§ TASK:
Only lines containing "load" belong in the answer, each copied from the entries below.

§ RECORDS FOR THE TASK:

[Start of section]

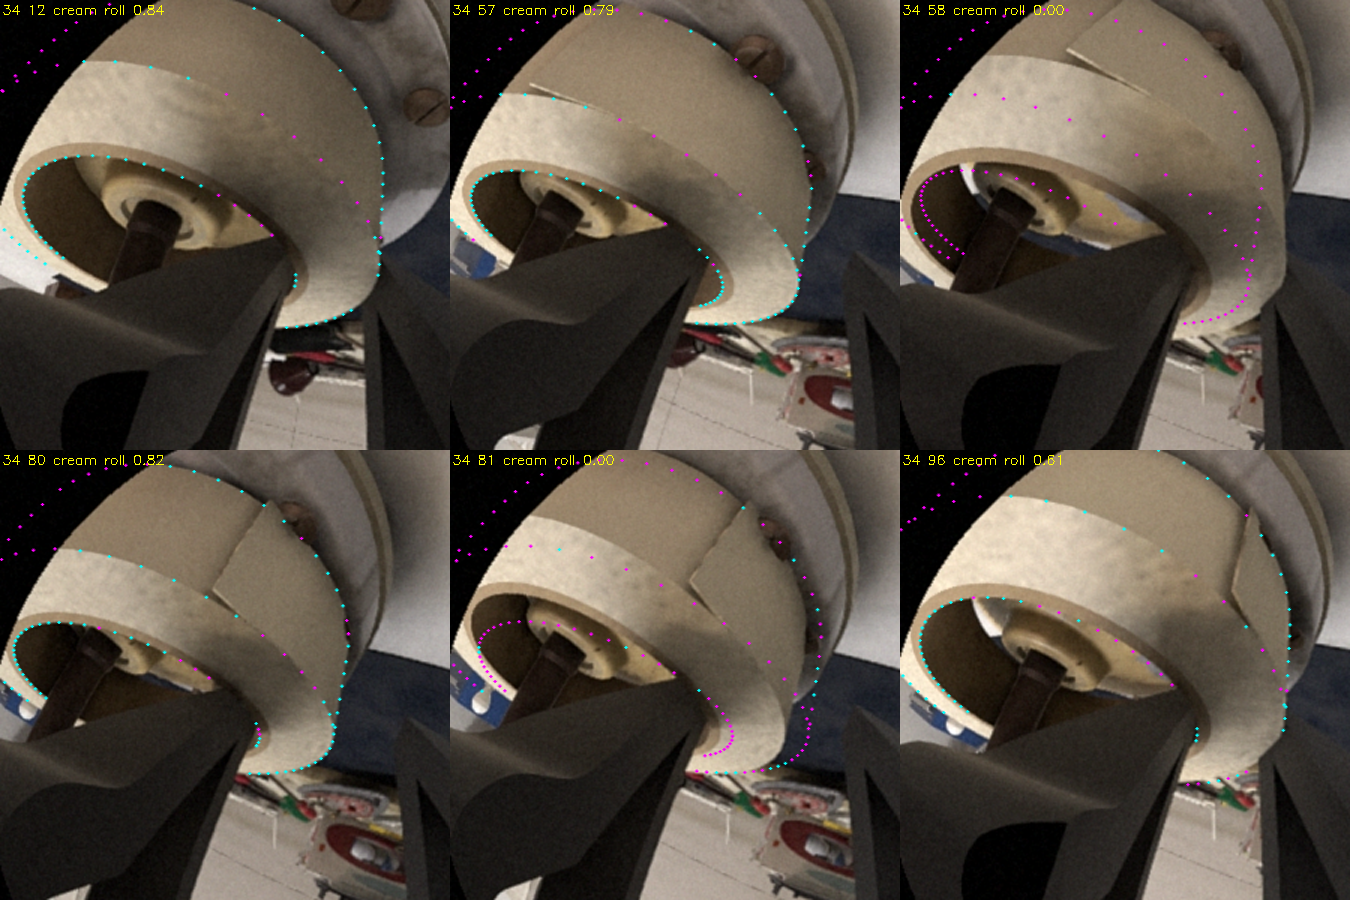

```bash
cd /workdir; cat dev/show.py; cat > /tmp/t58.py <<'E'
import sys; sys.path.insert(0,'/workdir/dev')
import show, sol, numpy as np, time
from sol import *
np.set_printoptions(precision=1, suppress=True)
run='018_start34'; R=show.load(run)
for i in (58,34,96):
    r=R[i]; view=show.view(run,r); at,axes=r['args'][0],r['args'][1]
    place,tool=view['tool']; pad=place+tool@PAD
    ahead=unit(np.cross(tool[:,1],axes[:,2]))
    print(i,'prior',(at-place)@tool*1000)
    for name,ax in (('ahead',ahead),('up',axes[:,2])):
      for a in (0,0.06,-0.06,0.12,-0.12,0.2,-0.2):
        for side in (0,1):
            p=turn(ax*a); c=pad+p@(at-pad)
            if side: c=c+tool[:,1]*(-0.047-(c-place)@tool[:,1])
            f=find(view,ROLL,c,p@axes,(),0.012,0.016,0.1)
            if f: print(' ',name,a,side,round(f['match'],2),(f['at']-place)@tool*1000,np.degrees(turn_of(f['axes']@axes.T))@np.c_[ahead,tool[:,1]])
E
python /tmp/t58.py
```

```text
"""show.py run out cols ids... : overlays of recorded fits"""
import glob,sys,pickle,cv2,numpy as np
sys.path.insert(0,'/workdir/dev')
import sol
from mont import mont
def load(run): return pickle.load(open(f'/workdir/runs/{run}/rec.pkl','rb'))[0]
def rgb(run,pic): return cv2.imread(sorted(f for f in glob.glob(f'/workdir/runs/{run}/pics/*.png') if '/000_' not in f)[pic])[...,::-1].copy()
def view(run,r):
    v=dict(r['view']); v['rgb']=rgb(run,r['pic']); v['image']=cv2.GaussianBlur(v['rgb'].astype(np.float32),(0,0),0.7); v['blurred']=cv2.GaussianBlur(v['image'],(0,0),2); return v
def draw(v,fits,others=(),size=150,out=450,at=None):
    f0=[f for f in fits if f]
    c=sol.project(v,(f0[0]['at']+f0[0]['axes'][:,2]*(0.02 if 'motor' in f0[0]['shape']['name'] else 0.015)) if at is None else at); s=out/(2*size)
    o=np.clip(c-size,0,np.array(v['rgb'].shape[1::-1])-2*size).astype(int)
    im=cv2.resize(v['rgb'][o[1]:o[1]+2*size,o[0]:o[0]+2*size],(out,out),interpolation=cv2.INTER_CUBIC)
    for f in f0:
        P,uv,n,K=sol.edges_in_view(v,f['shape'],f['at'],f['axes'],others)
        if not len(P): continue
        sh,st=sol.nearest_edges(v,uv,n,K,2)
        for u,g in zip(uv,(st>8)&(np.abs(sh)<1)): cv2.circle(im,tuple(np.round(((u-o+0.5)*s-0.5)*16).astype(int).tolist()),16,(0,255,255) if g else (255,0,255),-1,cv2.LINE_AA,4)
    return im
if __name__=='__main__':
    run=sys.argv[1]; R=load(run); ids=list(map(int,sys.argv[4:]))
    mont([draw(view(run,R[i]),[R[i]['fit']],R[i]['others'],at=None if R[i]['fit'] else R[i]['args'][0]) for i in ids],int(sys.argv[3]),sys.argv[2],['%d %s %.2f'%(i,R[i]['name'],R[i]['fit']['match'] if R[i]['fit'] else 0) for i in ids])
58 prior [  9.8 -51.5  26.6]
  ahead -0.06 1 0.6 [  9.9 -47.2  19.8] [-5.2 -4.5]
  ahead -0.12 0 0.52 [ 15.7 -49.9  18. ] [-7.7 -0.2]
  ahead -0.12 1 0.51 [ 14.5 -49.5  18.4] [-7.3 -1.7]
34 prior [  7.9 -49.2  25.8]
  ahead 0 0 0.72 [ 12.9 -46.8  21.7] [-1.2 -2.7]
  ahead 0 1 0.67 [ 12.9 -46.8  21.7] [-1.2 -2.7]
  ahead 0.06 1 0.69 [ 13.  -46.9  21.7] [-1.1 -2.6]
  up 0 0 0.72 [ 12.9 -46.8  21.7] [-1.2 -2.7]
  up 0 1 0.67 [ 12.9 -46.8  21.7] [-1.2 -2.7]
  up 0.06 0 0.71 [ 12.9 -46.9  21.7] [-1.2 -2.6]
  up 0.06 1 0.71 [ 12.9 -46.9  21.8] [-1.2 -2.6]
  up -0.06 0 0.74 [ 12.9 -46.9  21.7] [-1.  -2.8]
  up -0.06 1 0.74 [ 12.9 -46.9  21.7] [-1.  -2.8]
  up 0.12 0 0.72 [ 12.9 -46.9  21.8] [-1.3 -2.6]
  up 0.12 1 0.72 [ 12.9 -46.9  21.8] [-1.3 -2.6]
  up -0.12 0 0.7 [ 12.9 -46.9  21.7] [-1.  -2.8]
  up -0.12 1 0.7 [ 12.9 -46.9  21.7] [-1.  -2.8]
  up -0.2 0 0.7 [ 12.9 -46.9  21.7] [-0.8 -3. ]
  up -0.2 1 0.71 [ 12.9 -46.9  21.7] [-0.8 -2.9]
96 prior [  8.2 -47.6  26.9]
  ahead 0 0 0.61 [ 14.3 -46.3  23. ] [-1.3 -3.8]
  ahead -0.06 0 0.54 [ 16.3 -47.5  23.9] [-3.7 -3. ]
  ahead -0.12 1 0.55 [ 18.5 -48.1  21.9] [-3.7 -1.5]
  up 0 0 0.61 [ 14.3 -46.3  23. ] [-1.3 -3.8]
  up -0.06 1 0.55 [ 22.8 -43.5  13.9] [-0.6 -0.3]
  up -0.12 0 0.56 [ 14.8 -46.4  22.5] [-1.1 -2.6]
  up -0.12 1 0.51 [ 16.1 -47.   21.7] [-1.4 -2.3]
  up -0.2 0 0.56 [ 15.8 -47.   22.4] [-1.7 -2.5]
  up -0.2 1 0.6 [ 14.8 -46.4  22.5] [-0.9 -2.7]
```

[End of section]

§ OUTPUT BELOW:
run='018_start34'; R=show.load(run)
def load(run): return pickle.load(open(f'/workdir/runs/{run}/rec.pkl','rb'))[0]
    run=sys.argv[1]; R=load(run); ids=list(map(int,sys.argv[4:]))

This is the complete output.